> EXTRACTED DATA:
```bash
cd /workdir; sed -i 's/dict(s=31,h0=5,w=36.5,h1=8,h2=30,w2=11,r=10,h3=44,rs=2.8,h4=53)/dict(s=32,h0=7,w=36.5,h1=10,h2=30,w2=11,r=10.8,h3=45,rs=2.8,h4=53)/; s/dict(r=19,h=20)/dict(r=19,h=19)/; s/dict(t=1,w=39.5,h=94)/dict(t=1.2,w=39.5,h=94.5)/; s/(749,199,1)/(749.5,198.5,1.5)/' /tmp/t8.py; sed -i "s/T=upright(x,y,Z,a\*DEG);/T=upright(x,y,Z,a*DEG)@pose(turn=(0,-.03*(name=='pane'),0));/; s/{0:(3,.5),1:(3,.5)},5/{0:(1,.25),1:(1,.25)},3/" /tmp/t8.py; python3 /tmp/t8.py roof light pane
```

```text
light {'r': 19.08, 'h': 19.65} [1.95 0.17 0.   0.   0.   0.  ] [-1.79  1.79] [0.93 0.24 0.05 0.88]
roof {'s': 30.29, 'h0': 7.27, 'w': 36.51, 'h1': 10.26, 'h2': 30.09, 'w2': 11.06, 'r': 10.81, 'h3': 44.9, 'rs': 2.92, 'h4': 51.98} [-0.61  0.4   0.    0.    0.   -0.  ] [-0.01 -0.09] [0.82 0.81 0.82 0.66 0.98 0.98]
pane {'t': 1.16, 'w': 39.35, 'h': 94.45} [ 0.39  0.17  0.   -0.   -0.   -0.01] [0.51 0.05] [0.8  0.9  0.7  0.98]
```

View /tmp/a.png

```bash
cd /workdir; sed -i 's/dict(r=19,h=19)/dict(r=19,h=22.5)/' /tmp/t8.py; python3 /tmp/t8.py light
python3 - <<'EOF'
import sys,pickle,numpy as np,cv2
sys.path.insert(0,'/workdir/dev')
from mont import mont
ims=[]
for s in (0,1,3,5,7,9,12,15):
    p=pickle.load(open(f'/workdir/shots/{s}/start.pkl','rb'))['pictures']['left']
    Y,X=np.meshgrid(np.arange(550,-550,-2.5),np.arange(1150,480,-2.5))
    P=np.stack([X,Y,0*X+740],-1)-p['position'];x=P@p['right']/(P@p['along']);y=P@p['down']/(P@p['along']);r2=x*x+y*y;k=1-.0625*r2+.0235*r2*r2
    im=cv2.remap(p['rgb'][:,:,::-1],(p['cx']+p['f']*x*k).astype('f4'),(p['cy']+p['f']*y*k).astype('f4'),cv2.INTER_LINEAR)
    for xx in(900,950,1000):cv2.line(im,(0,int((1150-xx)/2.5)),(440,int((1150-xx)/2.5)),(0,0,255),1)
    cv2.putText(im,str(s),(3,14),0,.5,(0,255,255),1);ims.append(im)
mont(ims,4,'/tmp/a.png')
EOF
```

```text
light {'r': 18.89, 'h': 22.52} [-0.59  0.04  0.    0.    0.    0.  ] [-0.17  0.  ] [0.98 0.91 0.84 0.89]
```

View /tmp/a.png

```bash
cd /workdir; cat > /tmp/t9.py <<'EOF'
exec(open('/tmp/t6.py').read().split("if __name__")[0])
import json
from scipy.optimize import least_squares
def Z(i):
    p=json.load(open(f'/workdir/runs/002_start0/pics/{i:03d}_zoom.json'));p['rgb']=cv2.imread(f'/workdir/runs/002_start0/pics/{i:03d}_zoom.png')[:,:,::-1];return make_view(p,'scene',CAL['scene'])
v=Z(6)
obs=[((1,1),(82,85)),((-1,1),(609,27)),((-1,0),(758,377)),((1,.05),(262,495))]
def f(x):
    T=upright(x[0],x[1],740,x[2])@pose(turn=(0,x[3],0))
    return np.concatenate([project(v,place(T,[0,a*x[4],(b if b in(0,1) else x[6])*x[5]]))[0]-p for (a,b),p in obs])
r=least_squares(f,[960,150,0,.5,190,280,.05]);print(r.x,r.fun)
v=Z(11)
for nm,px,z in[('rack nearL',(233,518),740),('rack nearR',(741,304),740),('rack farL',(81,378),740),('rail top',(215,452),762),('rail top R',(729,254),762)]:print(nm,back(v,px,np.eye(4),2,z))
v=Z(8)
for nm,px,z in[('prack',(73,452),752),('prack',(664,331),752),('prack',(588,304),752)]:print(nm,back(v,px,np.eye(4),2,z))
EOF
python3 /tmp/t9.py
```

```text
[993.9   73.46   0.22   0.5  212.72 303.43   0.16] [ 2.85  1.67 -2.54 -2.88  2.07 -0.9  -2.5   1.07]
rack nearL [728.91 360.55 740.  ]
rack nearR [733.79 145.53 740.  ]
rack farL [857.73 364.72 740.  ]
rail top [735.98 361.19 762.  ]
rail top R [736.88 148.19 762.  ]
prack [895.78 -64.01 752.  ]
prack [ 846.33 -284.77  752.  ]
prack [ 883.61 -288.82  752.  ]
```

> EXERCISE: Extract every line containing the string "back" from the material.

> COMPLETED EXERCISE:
for nm,px,z in[('rack nearL',(233,518),740),('rack nearR',(741,304),740),('rack farL',(81,378),740),('rail top',(215,452),762),('rail top R',(729,254),762)]:print(nm,back(v,px,np.eye(4),2,z))
for nm,px,z in[('prack',(73,452),752),('prack',(664,331),752),('prack',(588,304),752)]:print(nm,back(v,px,np.eye(4),2,z))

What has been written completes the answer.